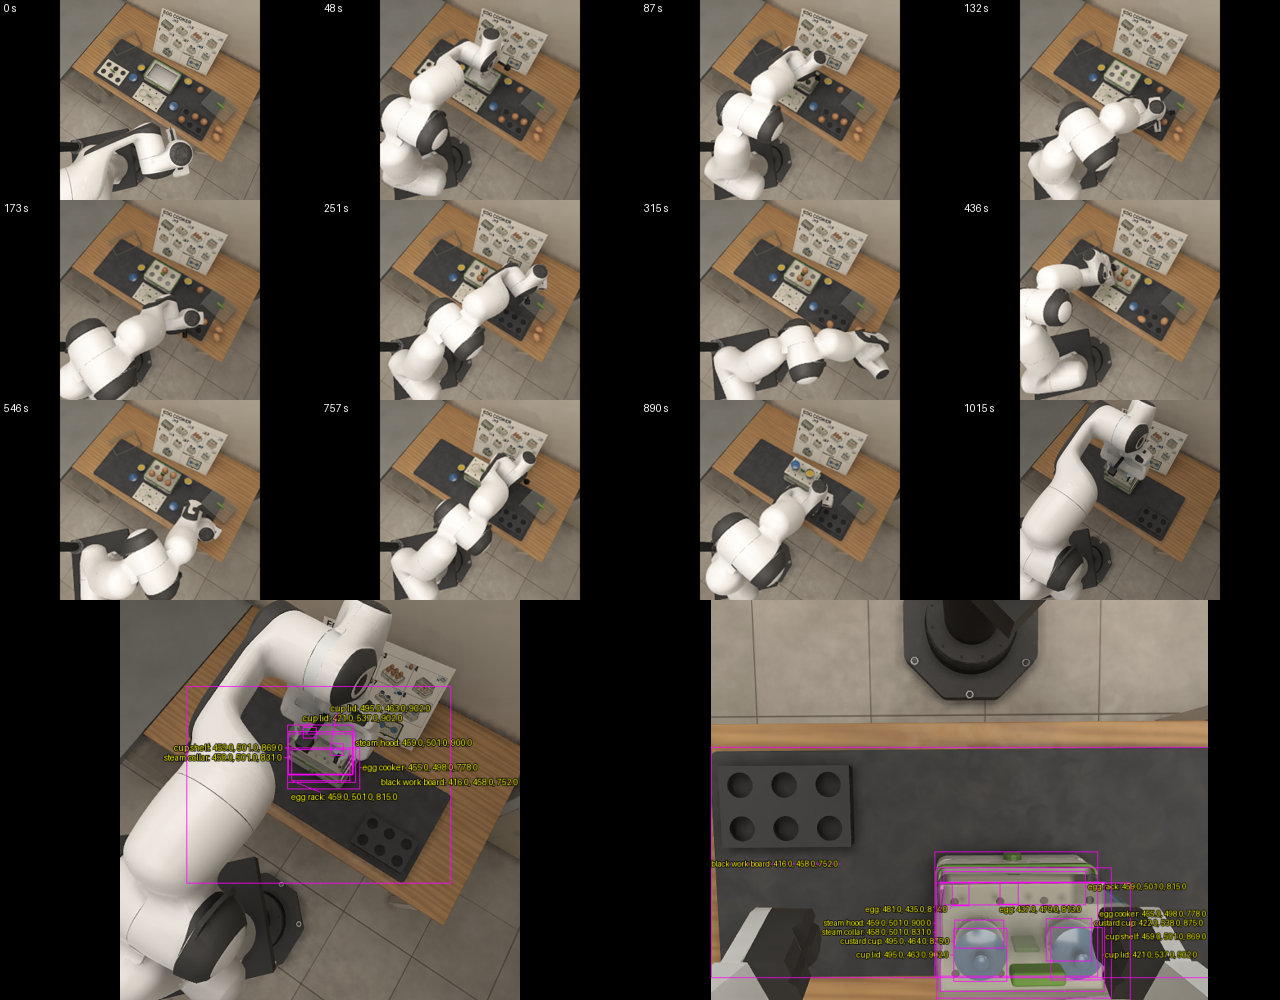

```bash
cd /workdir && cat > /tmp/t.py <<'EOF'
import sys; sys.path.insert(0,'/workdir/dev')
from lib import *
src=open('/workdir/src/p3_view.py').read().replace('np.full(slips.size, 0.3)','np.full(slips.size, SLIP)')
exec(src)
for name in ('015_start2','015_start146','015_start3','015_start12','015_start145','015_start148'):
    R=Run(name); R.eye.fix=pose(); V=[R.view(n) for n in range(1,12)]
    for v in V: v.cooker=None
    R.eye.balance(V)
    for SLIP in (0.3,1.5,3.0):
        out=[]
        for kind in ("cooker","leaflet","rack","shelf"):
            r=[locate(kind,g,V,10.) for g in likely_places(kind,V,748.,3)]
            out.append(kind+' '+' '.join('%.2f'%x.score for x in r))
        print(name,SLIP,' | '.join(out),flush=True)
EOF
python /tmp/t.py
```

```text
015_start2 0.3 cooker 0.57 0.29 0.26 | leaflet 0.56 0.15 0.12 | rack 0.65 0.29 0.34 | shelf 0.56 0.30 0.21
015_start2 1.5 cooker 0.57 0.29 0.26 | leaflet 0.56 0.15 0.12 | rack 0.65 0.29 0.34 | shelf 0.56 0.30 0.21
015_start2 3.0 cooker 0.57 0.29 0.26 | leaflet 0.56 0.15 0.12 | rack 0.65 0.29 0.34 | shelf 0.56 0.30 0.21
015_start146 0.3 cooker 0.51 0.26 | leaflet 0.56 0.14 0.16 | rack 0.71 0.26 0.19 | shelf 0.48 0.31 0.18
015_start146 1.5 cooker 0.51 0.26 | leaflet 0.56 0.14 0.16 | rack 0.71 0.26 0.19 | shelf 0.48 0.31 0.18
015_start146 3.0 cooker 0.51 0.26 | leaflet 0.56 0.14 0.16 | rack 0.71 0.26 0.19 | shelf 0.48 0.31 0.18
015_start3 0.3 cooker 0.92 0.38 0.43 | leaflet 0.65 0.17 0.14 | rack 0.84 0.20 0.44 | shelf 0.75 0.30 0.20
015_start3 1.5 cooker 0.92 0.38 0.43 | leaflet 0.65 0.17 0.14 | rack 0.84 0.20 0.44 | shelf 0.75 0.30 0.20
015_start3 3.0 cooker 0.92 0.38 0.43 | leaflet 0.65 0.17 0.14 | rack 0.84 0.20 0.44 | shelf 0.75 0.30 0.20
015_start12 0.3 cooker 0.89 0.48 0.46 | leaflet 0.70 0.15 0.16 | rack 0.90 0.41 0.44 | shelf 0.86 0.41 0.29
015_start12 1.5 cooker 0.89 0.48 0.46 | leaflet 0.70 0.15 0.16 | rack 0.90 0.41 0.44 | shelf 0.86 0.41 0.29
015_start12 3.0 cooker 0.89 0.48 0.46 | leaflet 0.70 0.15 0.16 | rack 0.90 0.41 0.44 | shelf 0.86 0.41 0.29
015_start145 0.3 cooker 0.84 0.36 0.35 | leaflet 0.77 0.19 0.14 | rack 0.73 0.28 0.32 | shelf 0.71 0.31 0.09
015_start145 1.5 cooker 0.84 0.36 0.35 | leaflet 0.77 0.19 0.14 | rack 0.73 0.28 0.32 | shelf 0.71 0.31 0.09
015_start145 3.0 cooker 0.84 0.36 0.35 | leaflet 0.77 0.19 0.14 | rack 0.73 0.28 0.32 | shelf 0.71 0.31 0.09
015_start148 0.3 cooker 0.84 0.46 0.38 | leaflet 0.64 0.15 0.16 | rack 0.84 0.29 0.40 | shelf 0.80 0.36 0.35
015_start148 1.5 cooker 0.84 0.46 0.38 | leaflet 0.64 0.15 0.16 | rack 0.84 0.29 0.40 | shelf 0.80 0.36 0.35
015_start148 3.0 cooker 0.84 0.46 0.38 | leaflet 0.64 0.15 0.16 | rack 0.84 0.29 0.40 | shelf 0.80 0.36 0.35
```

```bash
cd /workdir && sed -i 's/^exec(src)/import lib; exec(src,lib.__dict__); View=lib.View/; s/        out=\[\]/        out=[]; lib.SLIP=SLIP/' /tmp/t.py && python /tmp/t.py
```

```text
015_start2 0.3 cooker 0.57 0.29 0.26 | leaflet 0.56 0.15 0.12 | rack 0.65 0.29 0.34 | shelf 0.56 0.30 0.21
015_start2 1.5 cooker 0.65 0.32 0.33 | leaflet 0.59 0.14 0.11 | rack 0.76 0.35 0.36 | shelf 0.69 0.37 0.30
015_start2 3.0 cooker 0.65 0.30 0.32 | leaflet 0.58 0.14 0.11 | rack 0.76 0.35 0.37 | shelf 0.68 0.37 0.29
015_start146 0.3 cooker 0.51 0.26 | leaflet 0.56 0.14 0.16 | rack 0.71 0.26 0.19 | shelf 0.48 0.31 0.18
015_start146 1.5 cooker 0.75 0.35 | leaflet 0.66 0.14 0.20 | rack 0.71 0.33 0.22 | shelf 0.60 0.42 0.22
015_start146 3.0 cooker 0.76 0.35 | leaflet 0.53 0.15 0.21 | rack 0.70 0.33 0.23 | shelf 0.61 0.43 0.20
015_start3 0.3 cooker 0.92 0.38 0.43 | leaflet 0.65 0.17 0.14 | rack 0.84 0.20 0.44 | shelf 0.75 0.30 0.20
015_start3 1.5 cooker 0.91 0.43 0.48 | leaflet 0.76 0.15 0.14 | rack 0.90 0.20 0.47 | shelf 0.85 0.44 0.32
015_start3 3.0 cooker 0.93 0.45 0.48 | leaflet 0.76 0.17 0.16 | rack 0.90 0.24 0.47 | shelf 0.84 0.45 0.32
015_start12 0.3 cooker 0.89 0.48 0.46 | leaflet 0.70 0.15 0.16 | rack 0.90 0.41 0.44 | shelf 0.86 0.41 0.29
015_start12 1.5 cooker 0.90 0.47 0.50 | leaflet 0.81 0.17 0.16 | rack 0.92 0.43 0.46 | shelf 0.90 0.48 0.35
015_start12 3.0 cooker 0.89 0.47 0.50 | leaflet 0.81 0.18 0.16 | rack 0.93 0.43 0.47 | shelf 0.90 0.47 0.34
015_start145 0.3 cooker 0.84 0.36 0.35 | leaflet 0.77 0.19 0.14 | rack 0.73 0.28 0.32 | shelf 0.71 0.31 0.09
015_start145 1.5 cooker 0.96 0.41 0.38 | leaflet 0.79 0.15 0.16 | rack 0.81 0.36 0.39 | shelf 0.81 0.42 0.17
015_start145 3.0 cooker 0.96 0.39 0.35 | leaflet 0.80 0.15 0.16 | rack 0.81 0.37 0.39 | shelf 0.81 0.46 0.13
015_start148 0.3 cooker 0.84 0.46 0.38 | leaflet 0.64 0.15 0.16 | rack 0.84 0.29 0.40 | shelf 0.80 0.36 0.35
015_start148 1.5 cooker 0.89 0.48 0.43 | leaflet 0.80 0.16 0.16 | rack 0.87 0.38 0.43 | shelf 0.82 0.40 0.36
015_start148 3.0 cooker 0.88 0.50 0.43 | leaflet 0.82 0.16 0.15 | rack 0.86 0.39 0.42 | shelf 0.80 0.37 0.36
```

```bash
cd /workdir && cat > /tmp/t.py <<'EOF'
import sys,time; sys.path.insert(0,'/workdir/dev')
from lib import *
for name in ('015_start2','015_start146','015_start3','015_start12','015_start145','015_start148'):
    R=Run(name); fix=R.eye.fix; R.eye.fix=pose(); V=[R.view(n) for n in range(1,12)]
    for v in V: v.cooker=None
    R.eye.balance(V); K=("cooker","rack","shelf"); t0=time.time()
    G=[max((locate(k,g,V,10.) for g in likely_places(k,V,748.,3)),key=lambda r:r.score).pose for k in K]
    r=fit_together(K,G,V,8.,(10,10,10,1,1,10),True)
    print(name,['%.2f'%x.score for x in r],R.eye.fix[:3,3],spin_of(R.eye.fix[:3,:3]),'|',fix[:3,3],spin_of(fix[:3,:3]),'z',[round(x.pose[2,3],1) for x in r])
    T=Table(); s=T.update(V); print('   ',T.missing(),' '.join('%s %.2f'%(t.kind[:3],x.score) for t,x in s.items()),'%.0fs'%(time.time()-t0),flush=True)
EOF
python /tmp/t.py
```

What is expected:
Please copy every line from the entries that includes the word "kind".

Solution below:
        for kind in ("cooker","leaflet","rack","shelf"):
            r=[locate(kind,g,V,10.) for g in likely_places(kind,V,748.,3)]
            out.append(kind+' '+' '.join('%.2f'%x.score for x in r))
    T=Table(); s=T.update(V); print('   ',T.missing(),' '.join('%s %.2f'%(t.kind[:3],x.score) for t,x in s.items()),'%.0fs'%(time.time()-t0),flush=True)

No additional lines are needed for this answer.